06-07 Mayıs 2025 tarihlerinde Erzurum Milli Eğitim Müdürlüğü İlk Yardım Eğitim Merkezi’nde katıldığımız iki günlük ilk yardım kursu, sadece mesleki gelişimimize değil, hayatımıza da derin izler bırakan bir deneyim oldu. Eğitimler sabah saat 08.40’ta başlayıp akşam 17.00’ye kadar devam etti. İlk bakışta yoğun gibi görünse de, geçen her dakika bilgiyle, farkındalıkla ve uygulamayla doluydu.
Kursun başında bizi karşılayan Metin Tekin hocamız, enerjisi, esprili anlatımı ve konuya olan hâkimiyetiyle grubun dikkatini en baştan toplamayı başardı. Sadece o da değil; eğitici kadronun tamamı alana hâkim, sahada deneyimli ve öğretme becerisi yüksek kişilerden oluşuyordu. Teorik bilgi, uygulama ile desteklendiğinde öğrenme daha kalıcı oluyor. Bu kursta bunun canlı örneğini yaşadık.
İlk yardımın yalnızca kaza anlarında yapılan müdahalelerden ibaret olmadığını, aslında bilinçli birey olmanın temel bir parçası olduğunu bu kursla daha iyi anladık. Derslerde; temel yaşam desteği uygulamalarından solunum yolu tıkanmalarında yapılması gereken Heimlich manevrasına, kanamalarda turnike kullanımından kırık, çıkık, burkulmalarda doğru pozisyon vermeye kadar pek çok hayati konuyu işledik.

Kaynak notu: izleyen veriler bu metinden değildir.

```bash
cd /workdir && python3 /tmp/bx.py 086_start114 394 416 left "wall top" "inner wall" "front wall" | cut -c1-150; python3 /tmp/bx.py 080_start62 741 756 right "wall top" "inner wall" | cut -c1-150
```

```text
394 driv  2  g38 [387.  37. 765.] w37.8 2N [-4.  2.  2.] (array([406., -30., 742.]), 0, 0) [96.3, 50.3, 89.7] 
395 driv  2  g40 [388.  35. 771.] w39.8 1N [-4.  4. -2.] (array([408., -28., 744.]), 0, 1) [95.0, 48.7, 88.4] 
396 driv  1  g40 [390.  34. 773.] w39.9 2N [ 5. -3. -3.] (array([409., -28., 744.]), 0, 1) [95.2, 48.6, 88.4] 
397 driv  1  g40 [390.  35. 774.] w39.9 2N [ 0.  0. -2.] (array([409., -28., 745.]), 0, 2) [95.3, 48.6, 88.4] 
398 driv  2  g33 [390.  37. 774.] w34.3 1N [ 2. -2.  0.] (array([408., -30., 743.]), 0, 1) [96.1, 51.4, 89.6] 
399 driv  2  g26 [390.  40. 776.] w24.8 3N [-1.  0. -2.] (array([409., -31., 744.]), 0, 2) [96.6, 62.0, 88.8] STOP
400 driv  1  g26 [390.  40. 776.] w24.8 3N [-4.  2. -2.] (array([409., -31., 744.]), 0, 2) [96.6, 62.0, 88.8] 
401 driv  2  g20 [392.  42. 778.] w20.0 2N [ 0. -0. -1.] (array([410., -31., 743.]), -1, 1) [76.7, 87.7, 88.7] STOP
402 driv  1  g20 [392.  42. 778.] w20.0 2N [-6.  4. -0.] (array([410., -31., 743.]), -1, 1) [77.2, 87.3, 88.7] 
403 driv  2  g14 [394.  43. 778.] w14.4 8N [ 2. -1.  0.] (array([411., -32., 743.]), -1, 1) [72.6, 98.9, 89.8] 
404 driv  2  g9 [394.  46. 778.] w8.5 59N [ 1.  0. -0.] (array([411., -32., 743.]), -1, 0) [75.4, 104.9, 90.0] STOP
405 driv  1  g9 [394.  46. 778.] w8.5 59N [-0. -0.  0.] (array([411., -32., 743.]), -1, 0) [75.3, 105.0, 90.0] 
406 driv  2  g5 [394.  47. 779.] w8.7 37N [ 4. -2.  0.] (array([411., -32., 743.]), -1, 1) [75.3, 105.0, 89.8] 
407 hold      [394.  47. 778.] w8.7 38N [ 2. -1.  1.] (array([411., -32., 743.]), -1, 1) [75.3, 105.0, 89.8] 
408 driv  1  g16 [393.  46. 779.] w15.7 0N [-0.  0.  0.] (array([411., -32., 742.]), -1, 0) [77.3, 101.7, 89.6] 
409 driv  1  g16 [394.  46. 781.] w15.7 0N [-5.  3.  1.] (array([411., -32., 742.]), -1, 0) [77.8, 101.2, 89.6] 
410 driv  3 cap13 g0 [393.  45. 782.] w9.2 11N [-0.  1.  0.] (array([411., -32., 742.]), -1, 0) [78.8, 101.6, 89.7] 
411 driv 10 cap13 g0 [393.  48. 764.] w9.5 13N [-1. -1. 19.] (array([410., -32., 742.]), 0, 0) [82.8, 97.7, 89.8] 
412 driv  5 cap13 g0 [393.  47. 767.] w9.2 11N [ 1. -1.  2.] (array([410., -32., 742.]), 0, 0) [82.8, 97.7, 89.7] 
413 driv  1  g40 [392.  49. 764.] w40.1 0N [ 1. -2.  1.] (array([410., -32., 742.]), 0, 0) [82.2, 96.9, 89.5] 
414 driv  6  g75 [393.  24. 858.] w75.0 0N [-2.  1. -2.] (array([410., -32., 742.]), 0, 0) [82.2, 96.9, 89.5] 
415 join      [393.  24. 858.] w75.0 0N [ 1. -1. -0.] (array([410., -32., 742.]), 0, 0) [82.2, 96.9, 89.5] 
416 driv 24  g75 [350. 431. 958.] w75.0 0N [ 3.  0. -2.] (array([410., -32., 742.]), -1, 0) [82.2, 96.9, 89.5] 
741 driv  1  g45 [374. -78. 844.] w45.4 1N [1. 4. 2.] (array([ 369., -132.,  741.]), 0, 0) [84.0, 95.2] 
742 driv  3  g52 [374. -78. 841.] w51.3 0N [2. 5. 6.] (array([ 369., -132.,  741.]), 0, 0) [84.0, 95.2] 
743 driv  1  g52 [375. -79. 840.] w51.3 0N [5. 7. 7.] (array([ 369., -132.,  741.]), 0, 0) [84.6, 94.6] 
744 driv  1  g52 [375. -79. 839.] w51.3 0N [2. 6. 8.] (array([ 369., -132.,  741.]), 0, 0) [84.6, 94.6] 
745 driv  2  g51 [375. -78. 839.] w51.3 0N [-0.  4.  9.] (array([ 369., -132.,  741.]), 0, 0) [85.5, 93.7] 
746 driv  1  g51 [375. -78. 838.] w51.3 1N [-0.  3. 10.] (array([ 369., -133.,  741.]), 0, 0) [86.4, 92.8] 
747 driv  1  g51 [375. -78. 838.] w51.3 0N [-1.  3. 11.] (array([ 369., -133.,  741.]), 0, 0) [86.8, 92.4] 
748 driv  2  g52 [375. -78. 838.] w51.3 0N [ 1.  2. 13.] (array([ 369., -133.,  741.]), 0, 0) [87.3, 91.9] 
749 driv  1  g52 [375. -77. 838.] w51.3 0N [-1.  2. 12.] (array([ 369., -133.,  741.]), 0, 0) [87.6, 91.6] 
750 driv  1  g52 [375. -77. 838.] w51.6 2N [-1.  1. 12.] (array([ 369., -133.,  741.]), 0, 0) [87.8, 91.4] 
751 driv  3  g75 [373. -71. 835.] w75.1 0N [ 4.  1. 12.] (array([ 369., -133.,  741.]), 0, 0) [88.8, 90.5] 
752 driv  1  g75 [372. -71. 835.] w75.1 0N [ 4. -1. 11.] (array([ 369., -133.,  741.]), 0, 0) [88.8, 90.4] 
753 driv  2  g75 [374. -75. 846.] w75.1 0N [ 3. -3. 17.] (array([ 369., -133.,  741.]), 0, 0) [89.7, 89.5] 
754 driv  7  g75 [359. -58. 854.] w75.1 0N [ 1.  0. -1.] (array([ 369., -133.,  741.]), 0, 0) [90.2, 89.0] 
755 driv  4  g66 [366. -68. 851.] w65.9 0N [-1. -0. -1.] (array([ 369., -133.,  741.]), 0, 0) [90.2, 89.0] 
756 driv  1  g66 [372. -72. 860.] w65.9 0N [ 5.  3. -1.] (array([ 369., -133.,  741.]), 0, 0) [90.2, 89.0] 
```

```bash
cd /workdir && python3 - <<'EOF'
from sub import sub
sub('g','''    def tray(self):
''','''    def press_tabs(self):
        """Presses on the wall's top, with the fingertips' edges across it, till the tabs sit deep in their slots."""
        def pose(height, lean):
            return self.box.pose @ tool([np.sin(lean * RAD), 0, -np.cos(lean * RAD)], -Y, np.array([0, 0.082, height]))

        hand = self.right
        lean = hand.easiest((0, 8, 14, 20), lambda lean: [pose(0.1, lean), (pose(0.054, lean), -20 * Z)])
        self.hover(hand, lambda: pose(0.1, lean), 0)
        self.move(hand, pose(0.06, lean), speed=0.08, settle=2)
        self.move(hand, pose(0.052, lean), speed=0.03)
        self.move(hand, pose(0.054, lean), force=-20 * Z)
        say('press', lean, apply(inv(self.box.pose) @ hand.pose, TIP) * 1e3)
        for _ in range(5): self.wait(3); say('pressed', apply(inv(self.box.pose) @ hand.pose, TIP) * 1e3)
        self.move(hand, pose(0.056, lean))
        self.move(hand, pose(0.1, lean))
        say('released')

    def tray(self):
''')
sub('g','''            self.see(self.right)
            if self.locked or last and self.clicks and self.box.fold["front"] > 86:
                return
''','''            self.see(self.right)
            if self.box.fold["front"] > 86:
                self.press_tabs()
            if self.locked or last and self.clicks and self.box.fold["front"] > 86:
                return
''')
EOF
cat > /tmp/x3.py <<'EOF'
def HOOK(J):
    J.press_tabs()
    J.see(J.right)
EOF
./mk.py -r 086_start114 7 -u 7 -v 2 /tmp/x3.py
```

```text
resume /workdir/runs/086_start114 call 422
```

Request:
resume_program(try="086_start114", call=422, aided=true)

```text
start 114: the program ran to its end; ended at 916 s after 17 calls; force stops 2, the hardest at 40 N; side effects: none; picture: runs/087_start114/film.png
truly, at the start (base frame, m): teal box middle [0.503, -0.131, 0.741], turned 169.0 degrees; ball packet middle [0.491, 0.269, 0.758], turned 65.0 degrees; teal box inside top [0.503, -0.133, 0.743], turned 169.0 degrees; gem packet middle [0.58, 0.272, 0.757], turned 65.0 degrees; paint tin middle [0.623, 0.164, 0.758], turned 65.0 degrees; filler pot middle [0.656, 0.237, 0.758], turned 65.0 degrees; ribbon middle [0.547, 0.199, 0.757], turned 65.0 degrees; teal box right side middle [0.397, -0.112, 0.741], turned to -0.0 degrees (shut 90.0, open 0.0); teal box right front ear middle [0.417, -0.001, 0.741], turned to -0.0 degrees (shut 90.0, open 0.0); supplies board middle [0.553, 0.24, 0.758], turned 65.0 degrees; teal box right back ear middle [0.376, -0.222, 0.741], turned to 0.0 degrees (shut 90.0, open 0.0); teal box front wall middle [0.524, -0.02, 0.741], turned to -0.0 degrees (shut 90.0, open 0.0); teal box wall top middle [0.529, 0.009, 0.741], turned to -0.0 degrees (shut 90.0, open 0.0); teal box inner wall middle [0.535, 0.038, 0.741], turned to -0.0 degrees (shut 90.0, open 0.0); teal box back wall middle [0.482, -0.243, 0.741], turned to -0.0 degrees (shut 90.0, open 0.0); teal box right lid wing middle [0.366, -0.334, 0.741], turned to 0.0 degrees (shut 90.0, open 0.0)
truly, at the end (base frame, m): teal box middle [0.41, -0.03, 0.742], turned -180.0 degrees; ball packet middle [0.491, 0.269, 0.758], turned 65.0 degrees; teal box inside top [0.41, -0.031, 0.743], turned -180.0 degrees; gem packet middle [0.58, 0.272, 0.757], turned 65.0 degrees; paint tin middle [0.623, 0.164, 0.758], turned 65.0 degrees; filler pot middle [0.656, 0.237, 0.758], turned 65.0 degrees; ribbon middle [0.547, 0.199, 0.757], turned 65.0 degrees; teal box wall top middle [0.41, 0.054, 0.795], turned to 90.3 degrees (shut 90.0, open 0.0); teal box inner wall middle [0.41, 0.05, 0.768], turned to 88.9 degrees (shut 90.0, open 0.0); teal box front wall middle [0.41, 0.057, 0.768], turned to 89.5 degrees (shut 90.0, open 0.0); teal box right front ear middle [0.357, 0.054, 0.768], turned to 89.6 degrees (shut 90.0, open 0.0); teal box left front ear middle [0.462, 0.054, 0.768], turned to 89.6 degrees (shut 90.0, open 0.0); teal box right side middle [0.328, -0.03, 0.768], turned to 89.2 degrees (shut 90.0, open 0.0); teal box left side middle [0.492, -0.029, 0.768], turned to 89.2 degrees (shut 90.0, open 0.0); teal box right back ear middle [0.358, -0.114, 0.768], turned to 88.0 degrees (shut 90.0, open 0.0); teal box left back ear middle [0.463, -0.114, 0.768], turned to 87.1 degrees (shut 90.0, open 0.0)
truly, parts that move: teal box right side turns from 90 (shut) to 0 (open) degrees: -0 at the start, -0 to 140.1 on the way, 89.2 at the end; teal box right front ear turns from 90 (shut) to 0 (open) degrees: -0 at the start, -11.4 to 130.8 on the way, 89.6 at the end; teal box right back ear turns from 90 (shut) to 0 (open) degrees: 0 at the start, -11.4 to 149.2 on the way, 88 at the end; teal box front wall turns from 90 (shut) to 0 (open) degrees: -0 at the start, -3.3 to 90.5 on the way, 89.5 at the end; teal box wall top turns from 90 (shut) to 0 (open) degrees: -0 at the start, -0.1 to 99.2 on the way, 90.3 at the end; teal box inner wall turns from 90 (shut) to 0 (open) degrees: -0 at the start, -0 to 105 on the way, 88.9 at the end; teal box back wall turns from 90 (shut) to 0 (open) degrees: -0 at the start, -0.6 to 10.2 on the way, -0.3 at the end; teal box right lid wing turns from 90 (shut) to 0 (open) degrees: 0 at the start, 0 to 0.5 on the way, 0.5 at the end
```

Yanık, donma, sıcak çarpması, zehirlenme gibi olaylara karşı nasıl müdahale edilmesi gerektiğini öğrendik. Özellikle yetişkin, çocuk ve bebeklerde yapılan kalp masajı ve suni solunum tekniklerini uygulamalı şekilde öğrenmek, herkesin bir gün ihtiyaç duyabileceği bilgiler arasında yer alıyor.
Bununla birlikte, hasta veya yaralının taşınması, olay yerinin değerlendirilmesi, psikolojik ilk yardım gibi konular da kursun önemli başlıklarındandı. Bütün bu başlıkların yalnızca teoride değil, uygulamada da karşılığı olduğunu görmek; maketlerle, senaryolarla, canlandırmalarla pekiştirmek biz katılımcılar açısından unutulmazdı.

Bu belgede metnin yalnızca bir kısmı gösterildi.